The actors were picked for their singing ability (and to be frank, Nicole Kidman is in a league with J. Lo. -- see my review on J-Lo from last month!) but they give it a good shot and taking into consideration what the movie is supposed to be, it works well enough. (Do any of you remember similar experiments like Steven Bochco's Cop Rock from television or director Peter Bogdanovich's At Long Last Love -- both of which failed miserably with critics and the audience.) The movie is designed by the director to be very artificial -- as if you were seeing it on a live Broadway stage. He didn't want you to get lost and forget you were watching a movie. Every day he'd wake up at 5 am to start shooting and wonder if he was doing the right thing or not! To obtain the music used in the film from pop artists Lurhmann had to do a lot of political lobbying with the artists (David Bowie and Dolly Parton were among those who said yes, but Cat Stevens and Donna Summer turned him down). The critics are generally not being kind to this film. The film also stars Ewan McGregor and John Leguizamo, featuring 200 - 300 extras and dancers in some sequences.

LEGALLY BLONDE M-G-M Rated PG-13

The hair-brain comedy of the summer is taken from the Clueless mode which captured the attention of girls 16 to 20, who saw a little of themselves in that movie. I suppose they hope to see similar results with this effort.

First, the premise is a little hair-brained! A young man dumps his cute, blonde, honey (Reese Witherspoon) because he wants to go into politics and thinks he needs better? Huh? Who came up with this as a premise!? A politician doesn't want a cute, blonde, fluffy babe sitting in the back of the room, like John Dean's wife did during the Nixon era (and Mrs. Dean probably helped to make him the underdog hero with her sweet, silent looks).

Oh, well, you need a premise so we continue from here. So, to win back the love of her life this blonde babe decides to go to Harvard Law School and become a lawyer, and -- to the surprise of the entire student body -- Harvard accepts her (hey, she was in a Ricky Martin video, that's good credentials)!

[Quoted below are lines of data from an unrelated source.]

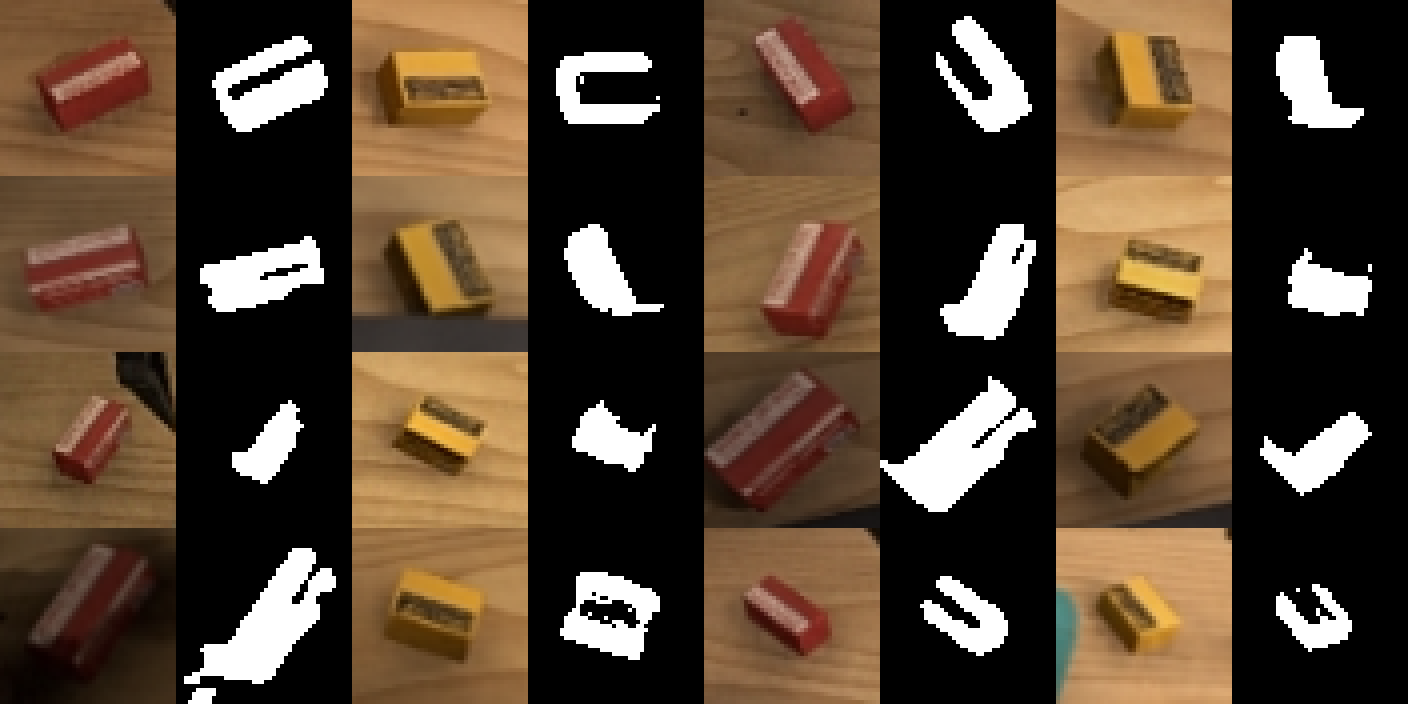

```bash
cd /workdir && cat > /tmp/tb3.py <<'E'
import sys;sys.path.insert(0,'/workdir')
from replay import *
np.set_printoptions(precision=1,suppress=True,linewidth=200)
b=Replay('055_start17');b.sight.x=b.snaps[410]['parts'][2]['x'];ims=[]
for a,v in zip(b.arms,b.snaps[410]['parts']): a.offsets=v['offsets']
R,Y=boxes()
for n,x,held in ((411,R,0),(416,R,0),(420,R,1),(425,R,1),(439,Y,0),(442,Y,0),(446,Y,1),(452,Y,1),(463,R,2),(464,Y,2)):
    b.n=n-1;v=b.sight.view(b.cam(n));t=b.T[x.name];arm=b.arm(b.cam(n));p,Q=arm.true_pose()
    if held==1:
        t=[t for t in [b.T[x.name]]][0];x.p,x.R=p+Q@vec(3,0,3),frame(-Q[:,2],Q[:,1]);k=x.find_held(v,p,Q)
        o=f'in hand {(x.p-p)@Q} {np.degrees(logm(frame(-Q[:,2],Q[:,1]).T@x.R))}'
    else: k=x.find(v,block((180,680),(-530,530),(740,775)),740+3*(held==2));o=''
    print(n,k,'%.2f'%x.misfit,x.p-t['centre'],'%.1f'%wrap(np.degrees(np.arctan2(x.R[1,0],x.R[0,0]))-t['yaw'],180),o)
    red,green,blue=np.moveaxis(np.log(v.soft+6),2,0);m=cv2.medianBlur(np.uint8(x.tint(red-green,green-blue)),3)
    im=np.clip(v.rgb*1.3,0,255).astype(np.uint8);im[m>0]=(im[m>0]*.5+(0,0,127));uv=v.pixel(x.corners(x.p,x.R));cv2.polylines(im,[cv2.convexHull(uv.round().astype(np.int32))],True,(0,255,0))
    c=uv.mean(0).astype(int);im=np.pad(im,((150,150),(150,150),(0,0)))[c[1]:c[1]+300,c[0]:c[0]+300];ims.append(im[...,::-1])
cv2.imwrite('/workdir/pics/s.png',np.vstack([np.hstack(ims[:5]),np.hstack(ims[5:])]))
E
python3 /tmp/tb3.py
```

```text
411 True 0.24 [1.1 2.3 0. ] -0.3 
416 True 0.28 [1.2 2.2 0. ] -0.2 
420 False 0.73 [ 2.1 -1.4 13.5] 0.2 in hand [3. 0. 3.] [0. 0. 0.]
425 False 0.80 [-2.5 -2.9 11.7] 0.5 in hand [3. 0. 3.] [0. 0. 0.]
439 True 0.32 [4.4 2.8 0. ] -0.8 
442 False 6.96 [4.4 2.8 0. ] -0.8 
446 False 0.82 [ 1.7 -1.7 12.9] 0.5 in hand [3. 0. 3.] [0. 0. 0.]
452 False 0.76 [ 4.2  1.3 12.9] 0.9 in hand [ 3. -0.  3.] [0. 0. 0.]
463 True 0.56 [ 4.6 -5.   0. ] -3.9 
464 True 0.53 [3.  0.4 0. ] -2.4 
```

So, now we've determined that this is a fantasy film -- and you have to have a pretty vivid imagination to accept a guy dumping a babe of a girlfriend and then Harvard taking this "Muffy" into their law school! We're not talking reality television, here. This is more like Fantasy Island...

Well, now at least, you understand the title: Legally Blonde -- you get it, right? Legal -- Harvard -- Law School -- Legal -- Legally -- Blonde Girl -- Legally Blonde. Clear now?

The film has some laughs and if you are taking out a girl who hates adventure films (which is about all we have this summer) then I supposed you will spend $30 on a pair of tickets for a film like this, a box of artificial butter flavor popcorn and a diet soda to show her a nice time. You will laugh at a lot of the situations and lines.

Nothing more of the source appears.